В монографии раскрывается соотношение понятий «традиционализм» и «реформизм» применительно к завершающему периоду советской эволюции. Определены содержание и отличительные черты вызовов постсталинского времени и «ответов» на них как политико-экономических категорий. Обоснованы методологические предпосылки формирования необольшевистской стратегии ответа, в том числе связанные с выбором концепции общественного прогресса, представлением СССР центром мирового социально-экономического развития.
Заданность культурно-исторического кода России не раз предопределяла половинчатость многих реформационных начинаний. Не стал исключением и Советский Союз. В объяснительных моделях советский реформизм чаще предстает тупиковым элементом советского наследия, частично связанным с утверждением современной либерально-капиталистической модели. Не случайно дискуссии уходят в плоскость постсталинских альтернатив Хрущева и Горбачева, метаний элиты между вечевым и либеральным нравственными идеалами. В центре внимания – зачатки реформирования во имя Человека, как непредусмотренный «побочный» результат сошедших на нет советских реформ. Для многих авторов распад СССР – убедительное подтверждение несостоятельности советского реформизма, иллюзорности надежд на изменение и обновление советской системы, в рамках которой даже незначительные совершенствования оборачивались мутациями и катастрофическими последствиями.
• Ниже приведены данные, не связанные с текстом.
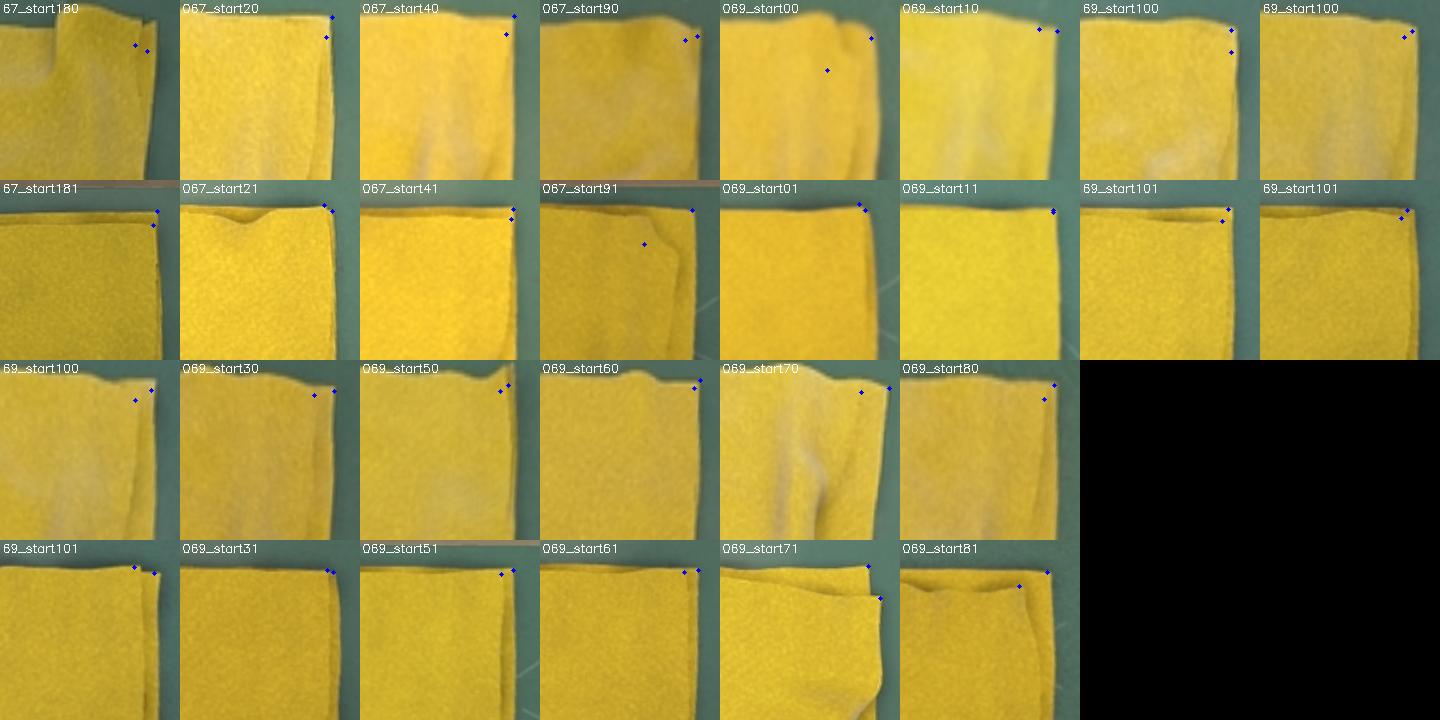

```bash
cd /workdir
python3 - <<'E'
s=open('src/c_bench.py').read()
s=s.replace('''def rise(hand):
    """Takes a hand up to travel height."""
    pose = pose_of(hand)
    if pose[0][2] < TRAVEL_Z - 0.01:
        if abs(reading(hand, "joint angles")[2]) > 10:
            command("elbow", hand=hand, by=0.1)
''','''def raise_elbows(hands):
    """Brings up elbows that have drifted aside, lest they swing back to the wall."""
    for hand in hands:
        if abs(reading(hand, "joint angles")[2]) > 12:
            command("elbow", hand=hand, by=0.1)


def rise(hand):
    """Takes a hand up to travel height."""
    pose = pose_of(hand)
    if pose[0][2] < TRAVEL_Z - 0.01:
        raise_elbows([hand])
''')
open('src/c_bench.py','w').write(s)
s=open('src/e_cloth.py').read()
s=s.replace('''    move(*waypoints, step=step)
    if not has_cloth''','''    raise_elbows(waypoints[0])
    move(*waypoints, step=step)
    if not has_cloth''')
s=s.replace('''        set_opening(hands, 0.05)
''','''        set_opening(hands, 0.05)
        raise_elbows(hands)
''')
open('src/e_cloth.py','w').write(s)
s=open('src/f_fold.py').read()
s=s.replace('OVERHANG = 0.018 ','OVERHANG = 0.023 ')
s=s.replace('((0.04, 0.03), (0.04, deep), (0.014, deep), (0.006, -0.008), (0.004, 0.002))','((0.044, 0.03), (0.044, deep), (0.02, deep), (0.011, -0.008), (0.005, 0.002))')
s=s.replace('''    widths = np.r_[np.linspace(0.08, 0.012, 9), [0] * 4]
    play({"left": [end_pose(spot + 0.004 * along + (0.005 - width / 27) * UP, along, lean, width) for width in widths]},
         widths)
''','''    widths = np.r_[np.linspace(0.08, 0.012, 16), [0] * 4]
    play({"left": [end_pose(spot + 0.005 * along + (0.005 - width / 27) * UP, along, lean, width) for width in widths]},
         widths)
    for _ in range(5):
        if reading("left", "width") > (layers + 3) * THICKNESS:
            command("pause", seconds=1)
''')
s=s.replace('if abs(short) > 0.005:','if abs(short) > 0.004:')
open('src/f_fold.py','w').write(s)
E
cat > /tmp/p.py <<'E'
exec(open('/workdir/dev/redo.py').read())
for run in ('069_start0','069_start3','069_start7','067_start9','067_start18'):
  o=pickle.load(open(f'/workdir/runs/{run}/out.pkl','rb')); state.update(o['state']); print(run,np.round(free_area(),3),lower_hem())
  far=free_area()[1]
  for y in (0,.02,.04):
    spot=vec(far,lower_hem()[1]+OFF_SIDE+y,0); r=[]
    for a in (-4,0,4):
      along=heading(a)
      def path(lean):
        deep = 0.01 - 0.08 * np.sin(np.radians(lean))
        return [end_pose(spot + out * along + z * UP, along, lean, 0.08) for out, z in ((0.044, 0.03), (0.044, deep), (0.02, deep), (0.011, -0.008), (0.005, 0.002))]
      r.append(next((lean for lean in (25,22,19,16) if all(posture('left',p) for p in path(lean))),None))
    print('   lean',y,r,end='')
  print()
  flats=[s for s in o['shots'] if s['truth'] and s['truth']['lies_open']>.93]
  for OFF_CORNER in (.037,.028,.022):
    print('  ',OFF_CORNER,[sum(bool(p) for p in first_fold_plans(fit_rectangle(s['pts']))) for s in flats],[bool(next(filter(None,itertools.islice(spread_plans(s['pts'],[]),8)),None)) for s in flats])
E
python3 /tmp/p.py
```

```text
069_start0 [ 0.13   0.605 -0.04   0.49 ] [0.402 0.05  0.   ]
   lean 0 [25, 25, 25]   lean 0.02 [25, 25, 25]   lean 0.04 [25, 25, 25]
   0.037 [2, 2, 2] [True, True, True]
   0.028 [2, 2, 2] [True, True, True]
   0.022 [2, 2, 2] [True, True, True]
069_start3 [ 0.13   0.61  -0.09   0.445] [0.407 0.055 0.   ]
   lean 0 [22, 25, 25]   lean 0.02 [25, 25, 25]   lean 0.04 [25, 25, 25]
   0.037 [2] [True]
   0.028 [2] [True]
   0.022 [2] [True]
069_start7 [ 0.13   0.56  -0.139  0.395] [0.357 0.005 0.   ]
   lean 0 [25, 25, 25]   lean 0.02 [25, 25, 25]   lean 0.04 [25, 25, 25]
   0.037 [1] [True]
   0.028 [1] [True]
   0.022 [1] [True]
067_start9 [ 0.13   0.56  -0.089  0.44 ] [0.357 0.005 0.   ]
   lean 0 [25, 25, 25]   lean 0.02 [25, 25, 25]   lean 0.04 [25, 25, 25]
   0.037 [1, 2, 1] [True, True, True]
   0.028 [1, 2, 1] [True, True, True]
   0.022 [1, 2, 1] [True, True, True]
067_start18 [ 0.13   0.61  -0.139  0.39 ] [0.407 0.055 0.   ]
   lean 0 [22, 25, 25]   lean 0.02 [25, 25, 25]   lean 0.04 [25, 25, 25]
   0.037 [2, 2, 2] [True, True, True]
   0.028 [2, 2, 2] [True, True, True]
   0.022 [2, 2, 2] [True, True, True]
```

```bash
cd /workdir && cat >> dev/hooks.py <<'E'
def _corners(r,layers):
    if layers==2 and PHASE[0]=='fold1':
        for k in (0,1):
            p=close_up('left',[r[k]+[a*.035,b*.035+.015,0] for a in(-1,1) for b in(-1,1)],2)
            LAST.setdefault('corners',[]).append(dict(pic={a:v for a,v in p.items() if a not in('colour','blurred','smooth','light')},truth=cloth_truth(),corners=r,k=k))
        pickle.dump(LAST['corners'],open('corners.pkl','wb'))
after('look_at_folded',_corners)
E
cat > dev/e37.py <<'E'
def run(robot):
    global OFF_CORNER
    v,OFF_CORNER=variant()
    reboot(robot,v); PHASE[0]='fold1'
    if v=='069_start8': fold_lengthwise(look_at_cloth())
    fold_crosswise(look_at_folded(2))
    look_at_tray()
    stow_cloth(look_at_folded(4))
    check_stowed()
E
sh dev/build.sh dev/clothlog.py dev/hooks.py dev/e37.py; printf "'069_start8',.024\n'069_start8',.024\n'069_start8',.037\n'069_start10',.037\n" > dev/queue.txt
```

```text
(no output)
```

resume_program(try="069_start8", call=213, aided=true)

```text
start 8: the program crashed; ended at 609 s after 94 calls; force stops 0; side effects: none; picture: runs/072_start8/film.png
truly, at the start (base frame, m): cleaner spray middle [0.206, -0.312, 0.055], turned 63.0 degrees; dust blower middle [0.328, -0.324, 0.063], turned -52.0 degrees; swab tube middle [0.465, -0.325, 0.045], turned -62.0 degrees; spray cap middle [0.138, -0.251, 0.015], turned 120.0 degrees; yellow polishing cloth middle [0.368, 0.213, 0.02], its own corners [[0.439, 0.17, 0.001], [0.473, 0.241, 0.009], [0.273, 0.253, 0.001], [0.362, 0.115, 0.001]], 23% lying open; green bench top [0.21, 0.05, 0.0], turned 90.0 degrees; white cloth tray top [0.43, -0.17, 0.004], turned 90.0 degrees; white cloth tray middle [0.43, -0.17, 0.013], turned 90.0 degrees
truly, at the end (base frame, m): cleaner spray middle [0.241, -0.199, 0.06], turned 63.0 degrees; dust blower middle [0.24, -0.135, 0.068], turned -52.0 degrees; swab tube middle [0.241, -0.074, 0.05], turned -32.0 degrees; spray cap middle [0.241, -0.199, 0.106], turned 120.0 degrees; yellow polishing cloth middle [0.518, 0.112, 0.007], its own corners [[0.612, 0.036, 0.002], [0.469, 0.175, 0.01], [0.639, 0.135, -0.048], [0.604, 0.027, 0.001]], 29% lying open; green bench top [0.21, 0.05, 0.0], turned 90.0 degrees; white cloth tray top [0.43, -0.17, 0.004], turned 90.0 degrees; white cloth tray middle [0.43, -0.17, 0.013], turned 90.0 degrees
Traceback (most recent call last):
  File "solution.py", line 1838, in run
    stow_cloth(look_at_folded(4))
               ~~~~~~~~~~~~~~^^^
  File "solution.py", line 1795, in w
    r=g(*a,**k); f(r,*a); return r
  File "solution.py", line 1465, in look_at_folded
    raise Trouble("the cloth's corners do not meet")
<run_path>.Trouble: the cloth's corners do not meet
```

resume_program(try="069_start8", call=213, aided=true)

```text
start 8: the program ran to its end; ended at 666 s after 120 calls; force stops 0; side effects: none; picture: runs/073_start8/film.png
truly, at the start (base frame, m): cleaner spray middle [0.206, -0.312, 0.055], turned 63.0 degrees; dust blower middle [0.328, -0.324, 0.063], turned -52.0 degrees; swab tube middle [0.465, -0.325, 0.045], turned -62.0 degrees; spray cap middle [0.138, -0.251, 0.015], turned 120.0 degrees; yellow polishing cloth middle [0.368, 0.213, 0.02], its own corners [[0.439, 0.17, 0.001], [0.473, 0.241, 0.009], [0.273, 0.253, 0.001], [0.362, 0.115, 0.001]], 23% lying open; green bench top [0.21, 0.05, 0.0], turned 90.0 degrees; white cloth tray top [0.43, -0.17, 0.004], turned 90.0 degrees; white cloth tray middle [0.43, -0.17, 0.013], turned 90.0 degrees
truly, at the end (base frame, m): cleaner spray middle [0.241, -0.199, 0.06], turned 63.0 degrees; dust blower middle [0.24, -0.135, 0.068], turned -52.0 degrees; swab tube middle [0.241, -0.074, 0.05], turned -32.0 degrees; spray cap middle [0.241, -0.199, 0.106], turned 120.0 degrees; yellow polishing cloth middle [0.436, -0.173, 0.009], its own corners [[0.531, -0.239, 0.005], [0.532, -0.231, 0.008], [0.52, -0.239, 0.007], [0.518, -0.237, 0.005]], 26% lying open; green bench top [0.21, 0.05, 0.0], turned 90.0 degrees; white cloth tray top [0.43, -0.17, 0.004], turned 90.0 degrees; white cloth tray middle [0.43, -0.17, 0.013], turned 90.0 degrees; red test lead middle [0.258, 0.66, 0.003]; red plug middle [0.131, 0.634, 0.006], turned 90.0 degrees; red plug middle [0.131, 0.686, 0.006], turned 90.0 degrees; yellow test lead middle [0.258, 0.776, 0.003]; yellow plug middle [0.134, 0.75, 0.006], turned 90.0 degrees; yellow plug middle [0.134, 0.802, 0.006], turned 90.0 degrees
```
Долгое время реформизм, будучи сознательным, целенаправленным переустройством системы, имеющим концептуальное единство и ценностный контур, оказывался на периферии научных исследований, хотя тема отраслевых реформ, их подготовки, осуществления и последствий получила достаточное отражение в литературе. Поначалу это были публикации по «горячим» следам социально-экономических и политических изменений 1950-1970-х гг., которые отражали представления властей о должном в советском мире. Реформы представлялись фактором эффективности, определявшим формирование и реализацию продуктивного социально-экономического курса, удовлетворяющего потребности и интересы миллионов. С другой стороны, выводы о системности отраслевых реформ чаще выявляли корреляцию реформаторских циклов в соотношении «старое/новое» применительно к количественным, но не качественным показателям. С этим, возможно, связано небольшое число публикаций о советском реформизме как единой системности.
Тема реформизма широко представлена в публицистике конца 1980-х – начала 1990-х гг., в рамках которой реформационные начинания представлялись циклами советско-имперской модернизации, «просветительско-модернизационным мессианизмом», мироустройством с мутационными признаками.
Новая историография представляет другой формат исследований социально-экономической и политической динамики, основанный на представлении о двоичности политических кодов, предопределяющей двойственность советской политической культуры.
Это относится и к характеристикам партийно-советской традиции послевоенных десятилетий. С одной стороны, традиционализм в СССР в ряде работ пока еще представляется неясной, аморфной, деструктивной субстанцией с признаками косности, начетничества, догматизма. С другой стороны, в новой литературе под влиянием изменений в оценках распада СССР появляются иные характеристики традиционализма, учитывающие его регулятивные возможности.
Что касается соотношения функций традиционализма и реформизма в избранной хронологии, то данная проблема пока не получила достаточного отражения. Изучение политико-идеологической асимметрии 1960-1980-х гг., порожденной различными миссиями традиционализма и реформизма, связано, с одной стороны, с задачей выявления того общего, что объединяло две эти ориентации, а с другой – обозначения особенного в их строении и функциях.
Задача книги – обобщить новые данные о соотношении между функциями традиционализма и реформизма как двух начал, по-разному участвовавших в советской политике, экономике и идеологии.
В зарубежной литературе тема получила освещение в трудах преимущественно «ревизионистской» историографии (Sh. Fitzpatrick, М. Lewin, М. Malia, М. Rejman, G. Roberts).